La fazione è alleata di Teheran, si coordina con il protettore, però poi fa di testa sua. Ha la forza e la durezza per diventare l’Hezbollah del Sud, una componente politico-militare di cui tutti devono tenere conto. In particolare, i vicini, come Arabia ed Emirati, con cui è stata a lungo in guerra. Da potenza locale, complice la crisi nella Striscia, si è tramutata in entità regionale capace di condizionare il passaggio in una via d’acqua dove transita una buona fetta del commercio mondiale e dei carichi petroliferi. Infatti, i raid hanno indotto i giganti del trasporto marittimo a evitare questa rotta, ad aspettare o a circumnavigare l’Africa. Ovvero maggiori costi, tempi più lungi, assicurazioni rialzate, aumento del prezzo del greggio. Deriva che minaccia molti e spaventa l’Egitto: il Cairo incassa ogni anno 9.3 miliardi di dollari dal pedaggio attraverso il canale di Suez. Meno cargo, meno soldi in un paese disastrato economicamente.

Le tattiche

Ben armati, in grado di mobilitare oltre 100 mila uomini, i militanti hanno aperto le ostilità con obiettivi a lungo raggio, provando a con droni e cruise “spediti” verso Israele ma il piano è stato contenuto: navi Usa, francesi, britanniche e sistemi israeliani hanno intercettato la gran parte degli ordigni.

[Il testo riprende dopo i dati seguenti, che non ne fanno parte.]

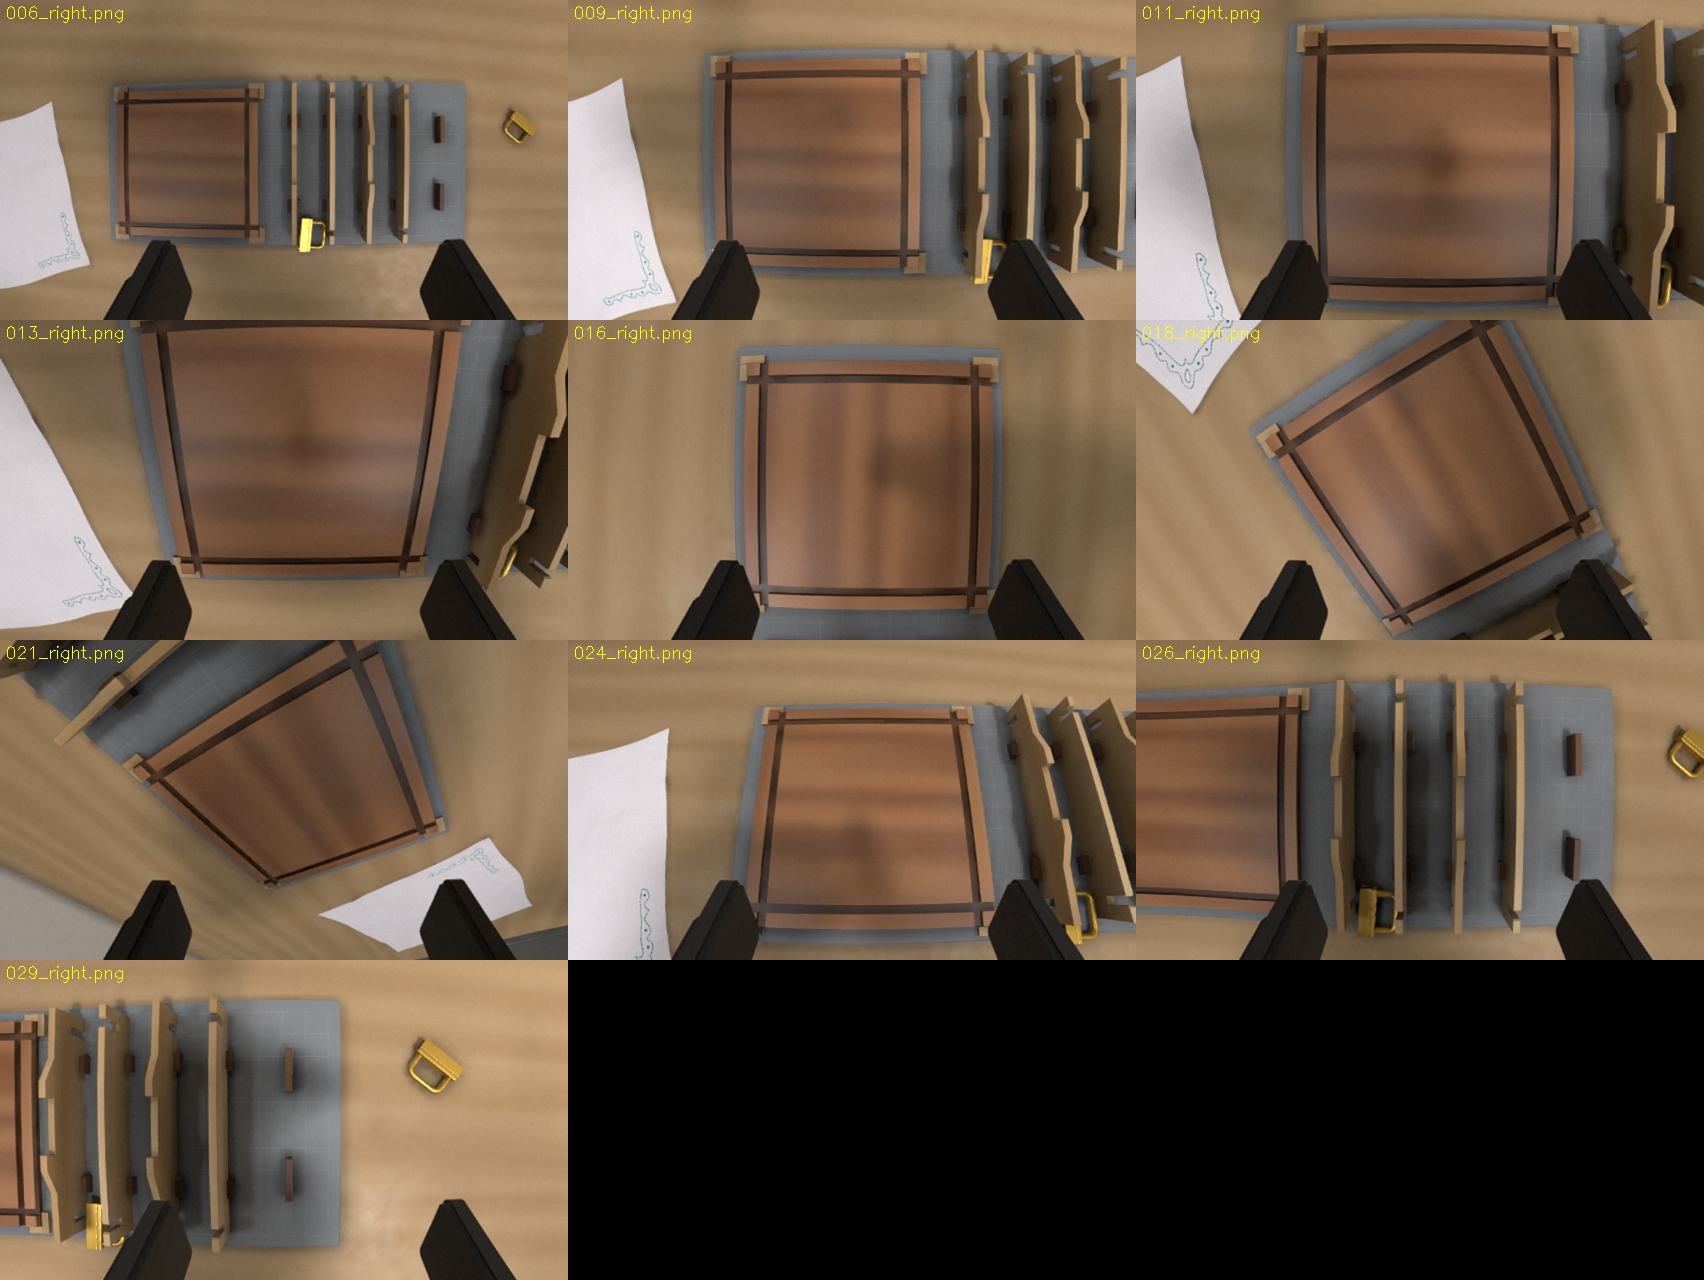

Più efficace la seconda fase, ripetuta. La ricognizione Houti avvista il cargo, lo costringe a rallentare con droni o vedette, poi quando è fermo gli «artiglieri» lanciano missili balistici, non sempre precisi. Qualche settimana fa hanno dirottato una nave con una manovra elitrasportata, incursione seguita all’uso di droni kamikaze. Se vogliono possono utilizzare missili antinave più potenti (forniti dagli iraniani), mine, motoscafi dotati di razzi, barchini-esplosivi, colpi di mano di “pirati” assoldati per partecipare al blocco. Dispongono di numerose opzioni, che consentono iniziative calibrate. E intanto testano gli equipaggiamenti assistiti e osservati con interesse dagli ayatollah. Quello che avviene in Mar Rosso può essere riprodotto in altri luoghi, con risultati.

La coalizione

Il segretario alla Difesa americano Lloyd Austin è arrivato nella regione per annunciare la nascita di una task force multinazionale che dovrà garantire la sicurezza. Si chiamerà Operazione Prosperity Guardian con comando nel Bahrein. Oltre al piccolo Stato – avversario degli iraniani - hanno già aderito Gran Bretagna, Francia, Olanda, Spagna, Norvegia, Italia (con una fregata), Seychelles. Ne fanno parte altri paesi che hanno preferito non rivelare la loro partecipazione per ragioni diplomatiche o di opportunità. Non è chiara, ad esempio, la scelta di sauditi ed emiratini. Sono allarmati da quanto avviene, però vogliono evitare di riaprire il conflitto con gli Houti: ne temono le rappresaglie. Gli egiziani hanno intercettato un ordigno ma hanno riserve nell’apparire al fianco di Stati Uniti e Israele mentre si consuma la tragedia umanitaria a Gaza. Tuttavia, il generale al Sisi, fresco di conferma al vertice (voto scontato), non può permettersi riduzioni nel lungo termine dei movimenti nel Canale, voce importante di un budget nazionale in sofferenza. In zona ci sono tre unità cinesi, con appoggio a Gibuti, piccolo stato che ospita numerose basi internazionali, inclusa una italiana. Pechino, però, non ha mosso un dito quando ci sono state richieste d’aiuto da parte di capitani finiti nel mirino.

Le opzioni

Neppure Washington desidera aprire un nuovo fronte bellico. Solo che la minaccia yemenita è troppo seria, ha un’incidenza globale dimostra anche la fragilità degli «snodi» come Bab el Mandeb oppure Hormuz, nel Golfo Persico. Così ha spostato verso la «porta delle lacrime» la portaerei Eisenhower, diverse navi lanciamissili e l’unità d’assalto anfibio Bataan. Quali potrebbero essere le risposte? Strike sul porto di Hodeida, risorsa cruciale per gli Houti. Oppure sui siti impiegati dagli sciiti come piattaforme d’attacco in direzione dell’arteria marittima o ancora su depositi militari.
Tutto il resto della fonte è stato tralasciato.